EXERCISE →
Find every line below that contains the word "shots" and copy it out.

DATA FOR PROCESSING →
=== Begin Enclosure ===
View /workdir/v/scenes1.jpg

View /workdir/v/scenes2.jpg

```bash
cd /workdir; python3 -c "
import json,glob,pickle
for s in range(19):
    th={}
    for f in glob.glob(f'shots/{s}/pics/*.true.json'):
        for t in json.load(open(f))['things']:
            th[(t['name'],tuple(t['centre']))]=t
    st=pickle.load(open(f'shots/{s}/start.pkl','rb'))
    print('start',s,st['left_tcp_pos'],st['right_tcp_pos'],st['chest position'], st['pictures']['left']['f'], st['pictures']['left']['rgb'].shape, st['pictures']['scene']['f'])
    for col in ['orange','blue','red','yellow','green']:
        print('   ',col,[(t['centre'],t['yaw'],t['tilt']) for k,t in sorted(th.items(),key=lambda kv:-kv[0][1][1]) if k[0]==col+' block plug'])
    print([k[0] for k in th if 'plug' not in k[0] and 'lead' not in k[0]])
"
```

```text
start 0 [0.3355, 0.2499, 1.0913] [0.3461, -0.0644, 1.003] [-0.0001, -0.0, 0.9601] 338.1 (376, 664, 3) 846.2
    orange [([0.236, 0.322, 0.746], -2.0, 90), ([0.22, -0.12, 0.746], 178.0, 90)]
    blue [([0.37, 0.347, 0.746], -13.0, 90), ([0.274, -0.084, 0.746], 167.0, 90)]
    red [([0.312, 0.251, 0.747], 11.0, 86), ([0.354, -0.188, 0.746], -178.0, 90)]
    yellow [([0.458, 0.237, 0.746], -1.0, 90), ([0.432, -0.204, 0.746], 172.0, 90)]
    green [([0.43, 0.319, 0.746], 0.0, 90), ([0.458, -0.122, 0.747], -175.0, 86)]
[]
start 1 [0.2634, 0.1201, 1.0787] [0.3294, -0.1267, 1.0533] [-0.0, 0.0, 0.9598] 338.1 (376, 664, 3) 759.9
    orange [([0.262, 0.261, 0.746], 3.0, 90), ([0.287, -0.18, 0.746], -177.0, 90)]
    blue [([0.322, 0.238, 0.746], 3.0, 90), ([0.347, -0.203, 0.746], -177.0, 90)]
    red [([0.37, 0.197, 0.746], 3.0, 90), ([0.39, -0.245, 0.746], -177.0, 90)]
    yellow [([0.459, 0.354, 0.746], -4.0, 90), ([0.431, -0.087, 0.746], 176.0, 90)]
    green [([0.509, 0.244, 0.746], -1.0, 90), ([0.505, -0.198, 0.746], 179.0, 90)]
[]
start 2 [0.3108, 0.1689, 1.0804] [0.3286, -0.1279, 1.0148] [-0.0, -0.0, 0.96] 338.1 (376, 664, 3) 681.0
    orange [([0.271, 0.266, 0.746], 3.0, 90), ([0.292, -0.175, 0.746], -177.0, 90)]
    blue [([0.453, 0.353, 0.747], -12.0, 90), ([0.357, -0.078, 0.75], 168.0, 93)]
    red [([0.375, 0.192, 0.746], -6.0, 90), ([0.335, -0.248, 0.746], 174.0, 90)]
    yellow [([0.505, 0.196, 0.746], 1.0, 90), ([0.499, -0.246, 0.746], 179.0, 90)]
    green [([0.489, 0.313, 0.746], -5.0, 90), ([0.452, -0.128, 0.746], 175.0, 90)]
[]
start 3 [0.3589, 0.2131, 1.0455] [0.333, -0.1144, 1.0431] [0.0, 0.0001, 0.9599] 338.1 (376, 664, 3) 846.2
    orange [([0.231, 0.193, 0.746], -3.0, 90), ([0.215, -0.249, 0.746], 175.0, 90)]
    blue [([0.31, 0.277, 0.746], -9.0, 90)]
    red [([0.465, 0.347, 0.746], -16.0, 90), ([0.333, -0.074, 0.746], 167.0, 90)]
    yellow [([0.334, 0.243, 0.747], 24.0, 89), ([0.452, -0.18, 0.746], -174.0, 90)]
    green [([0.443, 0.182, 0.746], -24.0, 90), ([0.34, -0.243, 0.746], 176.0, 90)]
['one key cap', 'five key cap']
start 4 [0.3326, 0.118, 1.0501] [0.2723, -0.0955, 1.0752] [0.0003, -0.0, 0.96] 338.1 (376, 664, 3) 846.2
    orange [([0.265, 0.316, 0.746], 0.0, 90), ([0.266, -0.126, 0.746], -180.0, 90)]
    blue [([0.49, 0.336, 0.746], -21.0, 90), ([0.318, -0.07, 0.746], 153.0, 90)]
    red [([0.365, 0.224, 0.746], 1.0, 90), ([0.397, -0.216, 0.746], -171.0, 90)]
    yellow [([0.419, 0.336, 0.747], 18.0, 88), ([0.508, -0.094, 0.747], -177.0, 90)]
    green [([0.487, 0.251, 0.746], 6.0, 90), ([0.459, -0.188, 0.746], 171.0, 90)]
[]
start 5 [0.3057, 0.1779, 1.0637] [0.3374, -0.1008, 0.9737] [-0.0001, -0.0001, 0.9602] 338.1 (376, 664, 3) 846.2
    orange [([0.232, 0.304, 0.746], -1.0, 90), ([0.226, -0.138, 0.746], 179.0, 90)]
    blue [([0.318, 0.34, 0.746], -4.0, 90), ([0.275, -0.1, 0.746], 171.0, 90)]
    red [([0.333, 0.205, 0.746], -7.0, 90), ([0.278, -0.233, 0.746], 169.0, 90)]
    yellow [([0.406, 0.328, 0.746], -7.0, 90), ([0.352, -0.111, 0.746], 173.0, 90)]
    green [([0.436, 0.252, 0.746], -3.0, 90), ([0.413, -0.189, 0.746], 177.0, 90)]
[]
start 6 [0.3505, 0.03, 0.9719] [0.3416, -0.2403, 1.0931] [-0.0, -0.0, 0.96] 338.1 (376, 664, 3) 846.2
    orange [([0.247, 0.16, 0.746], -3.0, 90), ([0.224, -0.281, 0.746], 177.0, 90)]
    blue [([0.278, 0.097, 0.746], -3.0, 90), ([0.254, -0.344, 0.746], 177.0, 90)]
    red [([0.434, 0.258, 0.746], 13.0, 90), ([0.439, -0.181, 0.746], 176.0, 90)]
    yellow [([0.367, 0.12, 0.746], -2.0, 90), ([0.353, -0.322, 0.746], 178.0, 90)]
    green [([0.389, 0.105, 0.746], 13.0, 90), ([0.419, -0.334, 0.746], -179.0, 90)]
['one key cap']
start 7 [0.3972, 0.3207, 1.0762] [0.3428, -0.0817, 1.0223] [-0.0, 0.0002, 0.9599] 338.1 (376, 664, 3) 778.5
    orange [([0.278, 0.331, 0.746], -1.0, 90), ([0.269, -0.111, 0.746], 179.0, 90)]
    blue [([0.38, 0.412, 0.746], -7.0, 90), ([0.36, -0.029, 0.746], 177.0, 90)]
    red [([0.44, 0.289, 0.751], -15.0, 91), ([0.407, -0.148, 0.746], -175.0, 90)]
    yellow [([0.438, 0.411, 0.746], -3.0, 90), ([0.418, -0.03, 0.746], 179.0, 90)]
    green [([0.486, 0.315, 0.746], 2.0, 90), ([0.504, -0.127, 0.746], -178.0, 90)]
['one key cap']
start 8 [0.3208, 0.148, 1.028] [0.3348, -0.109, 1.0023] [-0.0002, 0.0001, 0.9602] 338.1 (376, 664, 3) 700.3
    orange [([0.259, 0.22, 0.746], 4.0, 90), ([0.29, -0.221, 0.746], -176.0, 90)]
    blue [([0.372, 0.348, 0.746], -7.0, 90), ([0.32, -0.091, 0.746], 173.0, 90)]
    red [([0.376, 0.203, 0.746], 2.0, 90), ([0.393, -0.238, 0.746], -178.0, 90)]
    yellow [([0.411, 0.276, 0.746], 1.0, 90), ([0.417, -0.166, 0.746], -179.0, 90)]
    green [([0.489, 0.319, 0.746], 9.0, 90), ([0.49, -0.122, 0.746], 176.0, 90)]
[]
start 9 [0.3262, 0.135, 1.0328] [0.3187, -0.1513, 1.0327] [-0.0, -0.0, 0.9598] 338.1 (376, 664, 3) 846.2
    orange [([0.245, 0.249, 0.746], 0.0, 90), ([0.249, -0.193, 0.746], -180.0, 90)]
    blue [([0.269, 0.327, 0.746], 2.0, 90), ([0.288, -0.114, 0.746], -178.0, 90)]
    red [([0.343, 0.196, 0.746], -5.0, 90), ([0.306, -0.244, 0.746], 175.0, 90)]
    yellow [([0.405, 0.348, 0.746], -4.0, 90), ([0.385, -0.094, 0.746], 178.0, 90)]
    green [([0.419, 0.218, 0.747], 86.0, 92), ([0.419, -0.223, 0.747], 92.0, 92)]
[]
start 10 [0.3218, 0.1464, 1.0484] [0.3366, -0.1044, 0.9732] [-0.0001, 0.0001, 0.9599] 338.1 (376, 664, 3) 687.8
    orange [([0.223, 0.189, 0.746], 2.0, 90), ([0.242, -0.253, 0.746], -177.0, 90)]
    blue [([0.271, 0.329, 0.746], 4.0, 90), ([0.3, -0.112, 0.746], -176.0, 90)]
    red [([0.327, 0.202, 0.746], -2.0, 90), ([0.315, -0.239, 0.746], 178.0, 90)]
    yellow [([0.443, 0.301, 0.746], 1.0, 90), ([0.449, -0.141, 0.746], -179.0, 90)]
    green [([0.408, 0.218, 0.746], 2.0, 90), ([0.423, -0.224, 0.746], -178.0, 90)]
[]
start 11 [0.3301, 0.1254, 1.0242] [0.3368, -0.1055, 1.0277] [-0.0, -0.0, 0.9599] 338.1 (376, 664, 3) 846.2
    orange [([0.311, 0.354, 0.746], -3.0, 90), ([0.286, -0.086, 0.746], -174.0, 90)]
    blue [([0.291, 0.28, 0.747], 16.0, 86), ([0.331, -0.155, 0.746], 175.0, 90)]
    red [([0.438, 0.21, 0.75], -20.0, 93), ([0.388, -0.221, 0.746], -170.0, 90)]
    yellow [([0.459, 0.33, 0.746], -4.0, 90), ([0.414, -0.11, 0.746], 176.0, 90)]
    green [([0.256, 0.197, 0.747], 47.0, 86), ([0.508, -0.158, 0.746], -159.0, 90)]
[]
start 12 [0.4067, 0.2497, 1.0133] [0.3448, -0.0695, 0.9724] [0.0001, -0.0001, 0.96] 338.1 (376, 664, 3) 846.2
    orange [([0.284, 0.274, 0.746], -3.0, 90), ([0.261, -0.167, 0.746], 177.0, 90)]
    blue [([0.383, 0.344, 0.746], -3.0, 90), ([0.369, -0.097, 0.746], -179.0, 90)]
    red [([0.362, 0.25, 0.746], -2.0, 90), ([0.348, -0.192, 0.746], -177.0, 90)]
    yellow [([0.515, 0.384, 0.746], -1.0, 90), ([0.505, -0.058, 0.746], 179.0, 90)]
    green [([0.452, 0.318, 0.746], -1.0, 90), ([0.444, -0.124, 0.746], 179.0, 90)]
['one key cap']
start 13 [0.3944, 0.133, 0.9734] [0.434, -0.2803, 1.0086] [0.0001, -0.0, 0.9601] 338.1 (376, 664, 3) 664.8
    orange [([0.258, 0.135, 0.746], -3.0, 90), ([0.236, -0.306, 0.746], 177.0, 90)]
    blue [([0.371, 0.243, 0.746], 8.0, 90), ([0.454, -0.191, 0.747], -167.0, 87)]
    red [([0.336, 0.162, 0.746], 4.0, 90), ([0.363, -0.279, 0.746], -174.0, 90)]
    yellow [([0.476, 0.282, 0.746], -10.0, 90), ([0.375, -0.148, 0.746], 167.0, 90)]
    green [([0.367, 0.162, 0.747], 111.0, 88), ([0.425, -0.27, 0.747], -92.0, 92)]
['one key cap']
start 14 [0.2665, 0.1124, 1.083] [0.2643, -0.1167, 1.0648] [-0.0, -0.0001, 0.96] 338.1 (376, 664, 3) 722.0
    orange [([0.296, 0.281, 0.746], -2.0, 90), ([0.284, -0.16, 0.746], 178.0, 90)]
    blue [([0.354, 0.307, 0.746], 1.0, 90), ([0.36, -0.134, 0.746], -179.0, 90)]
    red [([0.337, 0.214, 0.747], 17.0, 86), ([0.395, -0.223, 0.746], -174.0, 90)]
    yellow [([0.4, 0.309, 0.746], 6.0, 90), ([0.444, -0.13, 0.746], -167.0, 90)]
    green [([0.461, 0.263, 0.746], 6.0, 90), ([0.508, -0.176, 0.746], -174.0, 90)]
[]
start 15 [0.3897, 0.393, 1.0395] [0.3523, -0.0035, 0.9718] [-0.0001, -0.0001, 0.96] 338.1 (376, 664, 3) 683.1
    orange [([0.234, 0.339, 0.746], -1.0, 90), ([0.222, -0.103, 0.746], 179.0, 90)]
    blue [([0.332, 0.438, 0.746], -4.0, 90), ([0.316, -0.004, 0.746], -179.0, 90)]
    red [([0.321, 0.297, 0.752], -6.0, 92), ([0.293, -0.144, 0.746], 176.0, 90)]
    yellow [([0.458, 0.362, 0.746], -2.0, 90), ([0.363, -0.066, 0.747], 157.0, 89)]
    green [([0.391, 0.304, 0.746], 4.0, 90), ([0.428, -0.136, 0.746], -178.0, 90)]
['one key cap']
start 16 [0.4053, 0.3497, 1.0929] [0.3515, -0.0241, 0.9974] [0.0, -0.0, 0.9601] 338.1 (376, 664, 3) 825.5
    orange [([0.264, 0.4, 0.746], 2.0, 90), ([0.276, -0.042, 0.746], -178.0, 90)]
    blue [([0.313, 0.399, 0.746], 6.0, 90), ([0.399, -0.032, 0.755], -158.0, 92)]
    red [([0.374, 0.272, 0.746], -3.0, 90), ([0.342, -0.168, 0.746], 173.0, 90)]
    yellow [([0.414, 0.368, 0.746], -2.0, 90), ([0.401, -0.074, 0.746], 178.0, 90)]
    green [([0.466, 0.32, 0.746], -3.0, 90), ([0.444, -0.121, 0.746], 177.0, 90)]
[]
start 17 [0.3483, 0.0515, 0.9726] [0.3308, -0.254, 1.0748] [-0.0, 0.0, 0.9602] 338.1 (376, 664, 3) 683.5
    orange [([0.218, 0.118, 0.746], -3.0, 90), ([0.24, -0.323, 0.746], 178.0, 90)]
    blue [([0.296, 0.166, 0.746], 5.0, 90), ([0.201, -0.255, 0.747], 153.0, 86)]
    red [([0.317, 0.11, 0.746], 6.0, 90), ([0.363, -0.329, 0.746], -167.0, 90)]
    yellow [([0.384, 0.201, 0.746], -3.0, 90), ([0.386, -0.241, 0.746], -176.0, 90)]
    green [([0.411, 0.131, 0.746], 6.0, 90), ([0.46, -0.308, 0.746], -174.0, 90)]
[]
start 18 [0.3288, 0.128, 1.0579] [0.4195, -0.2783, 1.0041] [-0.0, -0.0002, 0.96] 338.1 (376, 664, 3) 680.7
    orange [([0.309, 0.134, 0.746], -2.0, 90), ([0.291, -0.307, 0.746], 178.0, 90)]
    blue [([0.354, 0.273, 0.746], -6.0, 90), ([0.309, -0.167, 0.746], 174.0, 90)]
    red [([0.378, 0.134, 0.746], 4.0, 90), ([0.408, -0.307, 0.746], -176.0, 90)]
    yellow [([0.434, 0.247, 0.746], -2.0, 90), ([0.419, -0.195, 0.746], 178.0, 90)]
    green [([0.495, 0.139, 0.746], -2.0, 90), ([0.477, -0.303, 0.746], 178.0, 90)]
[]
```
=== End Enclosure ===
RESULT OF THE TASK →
    for f in glob.glob(f'shots/{s}/pics/*.true.json'):
    st=pickle.load(open(f'shots/{s}/start.pkl','rb'))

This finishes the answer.